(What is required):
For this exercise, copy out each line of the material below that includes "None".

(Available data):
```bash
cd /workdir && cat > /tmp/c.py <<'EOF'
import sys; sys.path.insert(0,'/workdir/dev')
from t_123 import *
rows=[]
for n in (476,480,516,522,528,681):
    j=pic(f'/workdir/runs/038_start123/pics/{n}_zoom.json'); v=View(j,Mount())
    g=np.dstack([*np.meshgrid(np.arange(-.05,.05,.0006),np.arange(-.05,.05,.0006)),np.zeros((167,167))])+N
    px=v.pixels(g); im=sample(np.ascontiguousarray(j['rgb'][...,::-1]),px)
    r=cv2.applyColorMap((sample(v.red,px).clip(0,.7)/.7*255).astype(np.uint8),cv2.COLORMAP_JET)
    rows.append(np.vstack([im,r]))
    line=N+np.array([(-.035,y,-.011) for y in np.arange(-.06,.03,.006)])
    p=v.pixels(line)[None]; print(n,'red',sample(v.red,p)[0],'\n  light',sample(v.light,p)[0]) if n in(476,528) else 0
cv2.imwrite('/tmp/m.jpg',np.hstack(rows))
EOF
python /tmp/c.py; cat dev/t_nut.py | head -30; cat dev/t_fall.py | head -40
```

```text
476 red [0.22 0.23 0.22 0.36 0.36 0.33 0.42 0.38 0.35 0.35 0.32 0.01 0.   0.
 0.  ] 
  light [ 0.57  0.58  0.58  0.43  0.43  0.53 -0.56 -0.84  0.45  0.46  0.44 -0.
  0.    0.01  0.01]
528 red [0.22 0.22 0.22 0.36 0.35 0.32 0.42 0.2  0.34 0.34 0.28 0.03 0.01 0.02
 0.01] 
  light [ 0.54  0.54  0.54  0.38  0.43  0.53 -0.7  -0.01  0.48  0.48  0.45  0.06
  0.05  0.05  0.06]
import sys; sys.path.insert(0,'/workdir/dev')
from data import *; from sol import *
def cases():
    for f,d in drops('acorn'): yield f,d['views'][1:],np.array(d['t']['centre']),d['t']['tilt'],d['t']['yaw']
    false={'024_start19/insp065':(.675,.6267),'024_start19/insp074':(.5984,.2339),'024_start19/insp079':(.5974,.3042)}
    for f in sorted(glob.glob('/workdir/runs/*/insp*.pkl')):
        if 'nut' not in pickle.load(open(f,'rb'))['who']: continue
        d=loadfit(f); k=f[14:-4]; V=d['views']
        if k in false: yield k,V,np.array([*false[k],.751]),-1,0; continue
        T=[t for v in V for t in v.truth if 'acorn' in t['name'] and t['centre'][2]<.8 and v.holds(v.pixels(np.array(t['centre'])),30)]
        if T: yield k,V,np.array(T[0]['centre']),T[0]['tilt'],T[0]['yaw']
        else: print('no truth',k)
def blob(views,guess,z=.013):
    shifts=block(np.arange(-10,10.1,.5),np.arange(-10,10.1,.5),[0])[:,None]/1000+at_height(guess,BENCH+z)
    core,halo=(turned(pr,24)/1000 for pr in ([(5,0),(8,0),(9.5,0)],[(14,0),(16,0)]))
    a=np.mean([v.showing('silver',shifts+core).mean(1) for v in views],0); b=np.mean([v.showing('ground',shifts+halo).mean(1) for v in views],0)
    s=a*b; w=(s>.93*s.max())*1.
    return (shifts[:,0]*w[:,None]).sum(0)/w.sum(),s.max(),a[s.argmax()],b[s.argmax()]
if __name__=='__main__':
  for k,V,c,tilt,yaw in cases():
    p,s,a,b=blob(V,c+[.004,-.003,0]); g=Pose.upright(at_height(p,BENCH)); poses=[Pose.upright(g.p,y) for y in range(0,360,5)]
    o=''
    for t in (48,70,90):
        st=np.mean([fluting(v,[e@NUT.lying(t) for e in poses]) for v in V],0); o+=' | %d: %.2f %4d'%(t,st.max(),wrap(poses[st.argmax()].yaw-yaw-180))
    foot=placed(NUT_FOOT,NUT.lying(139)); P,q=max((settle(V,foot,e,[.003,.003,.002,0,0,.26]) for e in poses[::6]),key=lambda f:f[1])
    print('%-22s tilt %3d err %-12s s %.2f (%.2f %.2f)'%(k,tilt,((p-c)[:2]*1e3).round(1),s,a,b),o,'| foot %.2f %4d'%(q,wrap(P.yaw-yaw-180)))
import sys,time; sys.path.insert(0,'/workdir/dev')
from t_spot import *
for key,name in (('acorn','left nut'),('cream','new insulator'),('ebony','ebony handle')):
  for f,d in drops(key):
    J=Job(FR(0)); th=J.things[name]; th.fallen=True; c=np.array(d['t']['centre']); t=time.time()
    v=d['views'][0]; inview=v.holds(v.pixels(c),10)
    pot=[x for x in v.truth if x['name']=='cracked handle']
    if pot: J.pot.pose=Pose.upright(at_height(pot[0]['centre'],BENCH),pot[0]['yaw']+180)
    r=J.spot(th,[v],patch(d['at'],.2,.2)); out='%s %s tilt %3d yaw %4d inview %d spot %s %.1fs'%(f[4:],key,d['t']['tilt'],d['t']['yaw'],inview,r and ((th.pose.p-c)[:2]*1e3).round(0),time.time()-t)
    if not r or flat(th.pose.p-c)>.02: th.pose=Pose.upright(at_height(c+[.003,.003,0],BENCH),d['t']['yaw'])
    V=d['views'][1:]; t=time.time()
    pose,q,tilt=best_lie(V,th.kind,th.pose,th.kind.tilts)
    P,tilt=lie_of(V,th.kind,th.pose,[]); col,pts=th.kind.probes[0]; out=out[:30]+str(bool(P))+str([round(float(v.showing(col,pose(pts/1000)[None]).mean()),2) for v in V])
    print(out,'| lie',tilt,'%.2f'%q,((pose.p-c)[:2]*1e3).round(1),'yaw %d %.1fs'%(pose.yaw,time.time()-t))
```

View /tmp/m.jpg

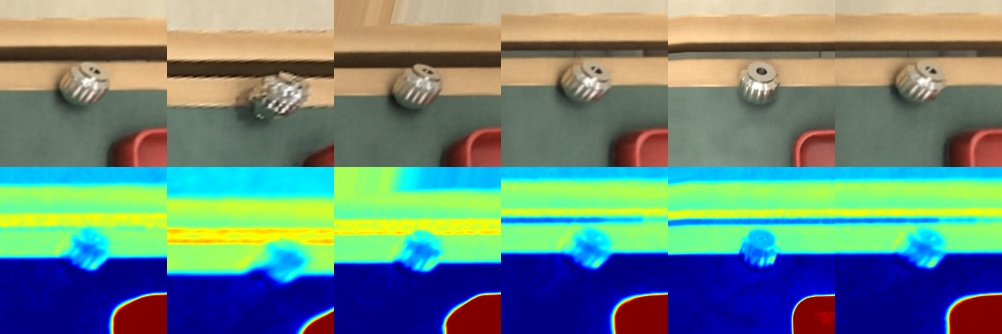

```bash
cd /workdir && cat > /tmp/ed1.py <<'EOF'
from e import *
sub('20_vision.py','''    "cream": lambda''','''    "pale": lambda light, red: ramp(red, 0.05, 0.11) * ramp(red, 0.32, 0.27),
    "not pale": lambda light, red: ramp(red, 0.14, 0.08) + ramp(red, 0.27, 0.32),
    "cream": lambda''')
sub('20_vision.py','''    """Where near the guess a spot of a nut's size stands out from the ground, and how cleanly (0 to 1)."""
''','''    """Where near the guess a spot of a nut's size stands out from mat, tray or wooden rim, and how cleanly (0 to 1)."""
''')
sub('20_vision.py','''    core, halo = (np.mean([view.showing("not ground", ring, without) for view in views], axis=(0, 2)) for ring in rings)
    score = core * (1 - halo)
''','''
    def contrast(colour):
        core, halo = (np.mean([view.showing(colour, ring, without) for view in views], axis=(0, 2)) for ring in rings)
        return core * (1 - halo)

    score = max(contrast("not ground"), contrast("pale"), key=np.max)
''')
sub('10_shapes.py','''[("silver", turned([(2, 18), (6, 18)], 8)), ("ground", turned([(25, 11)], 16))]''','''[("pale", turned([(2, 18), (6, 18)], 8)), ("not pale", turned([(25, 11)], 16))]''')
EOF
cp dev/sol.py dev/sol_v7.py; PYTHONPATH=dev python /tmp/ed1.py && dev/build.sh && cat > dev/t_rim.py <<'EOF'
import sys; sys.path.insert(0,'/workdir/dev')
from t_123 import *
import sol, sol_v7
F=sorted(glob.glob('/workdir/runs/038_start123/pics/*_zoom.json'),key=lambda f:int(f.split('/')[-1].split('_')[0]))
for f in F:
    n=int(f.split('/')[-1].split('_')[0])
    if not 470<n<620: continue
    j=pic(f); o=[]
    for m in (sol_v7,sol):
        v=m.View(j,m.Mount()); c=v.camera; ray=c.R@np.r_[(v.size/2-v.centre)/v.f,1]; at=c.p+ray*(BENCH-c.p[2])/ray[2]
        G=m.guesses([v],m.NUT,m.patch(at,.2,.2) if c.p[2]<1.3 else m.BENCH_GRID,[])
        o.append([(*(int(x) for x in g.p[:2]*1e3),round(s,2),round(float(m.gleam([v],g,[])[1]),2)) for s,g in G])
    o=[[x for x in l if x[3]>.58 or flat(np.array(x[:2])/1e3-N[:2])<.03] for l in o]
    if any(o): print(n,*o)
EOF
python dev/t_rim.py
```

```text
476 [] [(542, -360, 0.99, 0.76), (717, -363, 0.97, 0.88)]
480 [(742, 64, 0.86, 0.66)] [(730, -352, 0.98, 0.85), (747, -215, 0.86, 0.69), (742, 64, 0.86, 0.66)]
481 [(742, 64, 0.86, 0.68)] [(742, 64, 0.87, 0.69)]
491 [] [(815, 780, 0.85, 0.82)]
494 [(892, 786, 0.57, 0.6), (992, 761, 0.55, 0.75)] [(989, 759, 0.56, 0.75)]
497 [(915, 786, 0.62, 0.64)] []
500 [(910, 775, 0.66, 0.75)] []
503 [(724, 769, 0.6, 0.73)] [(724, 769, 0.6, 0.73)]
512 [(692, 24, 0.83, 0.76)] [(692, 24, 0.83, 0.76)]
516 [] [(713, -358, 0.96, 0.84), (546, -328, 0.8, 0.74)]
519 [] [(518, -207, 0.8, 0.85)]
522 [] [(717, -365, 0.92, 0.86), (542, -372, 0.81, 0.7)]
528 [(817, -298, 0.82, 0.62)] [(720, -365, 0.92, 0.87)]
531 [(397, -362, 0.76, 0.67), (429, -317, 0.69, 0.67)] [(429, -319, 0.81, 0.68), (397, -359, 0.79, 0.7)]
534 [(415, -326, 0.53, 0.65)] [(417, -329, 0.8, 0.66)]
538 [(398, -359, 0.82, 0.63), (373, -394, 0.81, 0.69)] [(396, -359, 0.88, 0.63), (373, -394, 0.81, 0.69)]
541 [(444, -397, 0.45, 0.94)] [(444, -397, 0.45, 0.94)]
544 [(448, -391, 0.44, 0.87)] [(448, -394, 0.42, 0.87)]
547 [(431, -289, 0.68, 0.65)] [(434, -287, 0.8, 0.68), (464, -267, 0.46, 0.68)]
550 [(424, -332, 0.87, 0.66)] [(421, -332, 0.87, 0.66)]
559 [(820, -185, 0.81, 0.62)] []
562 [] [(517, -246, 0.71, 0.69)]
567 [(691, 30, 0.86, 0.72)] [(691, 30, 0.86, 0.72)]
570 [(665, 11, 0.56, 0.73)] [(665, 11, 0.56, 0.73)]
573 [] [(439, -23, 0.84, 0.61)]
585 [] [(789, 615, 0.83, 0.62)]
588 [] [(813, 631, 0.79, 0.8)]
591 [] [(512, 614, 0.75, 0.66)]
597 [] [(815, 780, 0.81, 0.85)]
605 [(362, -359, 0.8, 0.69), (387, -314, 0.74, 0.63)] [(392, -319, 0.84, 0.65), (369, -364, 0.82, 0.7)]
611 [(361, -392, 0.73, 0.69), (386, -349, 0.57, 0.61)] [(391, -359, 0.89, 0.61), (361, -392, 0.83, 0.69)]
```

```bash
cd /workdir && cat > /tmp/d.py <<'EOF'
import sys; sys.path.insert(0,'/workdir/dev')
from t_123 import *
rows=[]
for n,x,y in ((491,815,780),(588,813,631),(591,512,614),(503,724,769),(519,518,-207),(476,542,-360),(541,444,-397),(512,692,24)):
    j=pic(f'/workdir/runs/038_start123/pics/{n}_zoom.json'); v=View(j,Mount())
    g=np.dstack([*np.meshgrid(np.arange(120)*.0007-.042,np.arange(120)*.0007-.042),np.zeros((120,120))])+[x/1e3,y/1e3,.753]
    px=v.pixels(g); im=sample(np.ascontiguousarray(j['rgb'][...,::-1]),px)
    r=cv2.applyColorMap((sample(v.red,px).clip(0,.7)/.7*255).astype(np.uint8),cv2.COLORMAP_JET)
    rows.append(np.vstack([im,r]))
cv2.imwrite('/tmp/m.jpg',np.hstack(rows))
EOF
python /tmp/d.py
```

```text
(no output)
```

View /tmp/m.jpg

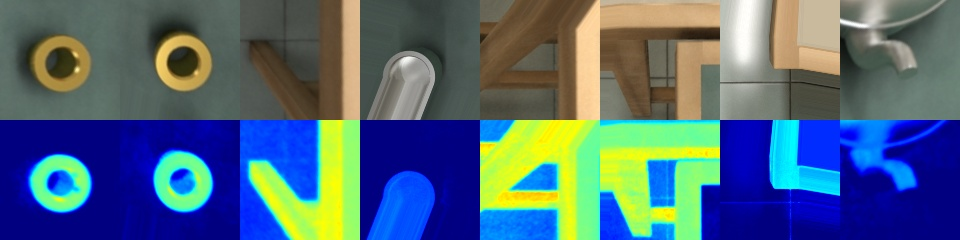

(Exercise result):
    p=v.pixels(line)[None]; print(n,'red',sample(v.red,p)[0],'\n  light',sample(v.light,p)[0]) if n in(476,528) else 0
    shifts=block(np.arange(-10,10.1,.5),np.arange(-10,10.1,.5),[0])[:,None]/1000+at_height(guess,BENCH+z)
    return (shifts[:,0]*w[:,None]).sum(0)/w.sum(),s.max(),a[s.argmax()],b[s.argmax()]
    P,tilt=lie_of(V,th.kind,th.pose,[]); col,pts=th.kind.probes[0]; out=out[:30]+str(bool(P))+str([round(float(v.showing(col,pose(pts/1000)[None]).mean()),2) for v in V])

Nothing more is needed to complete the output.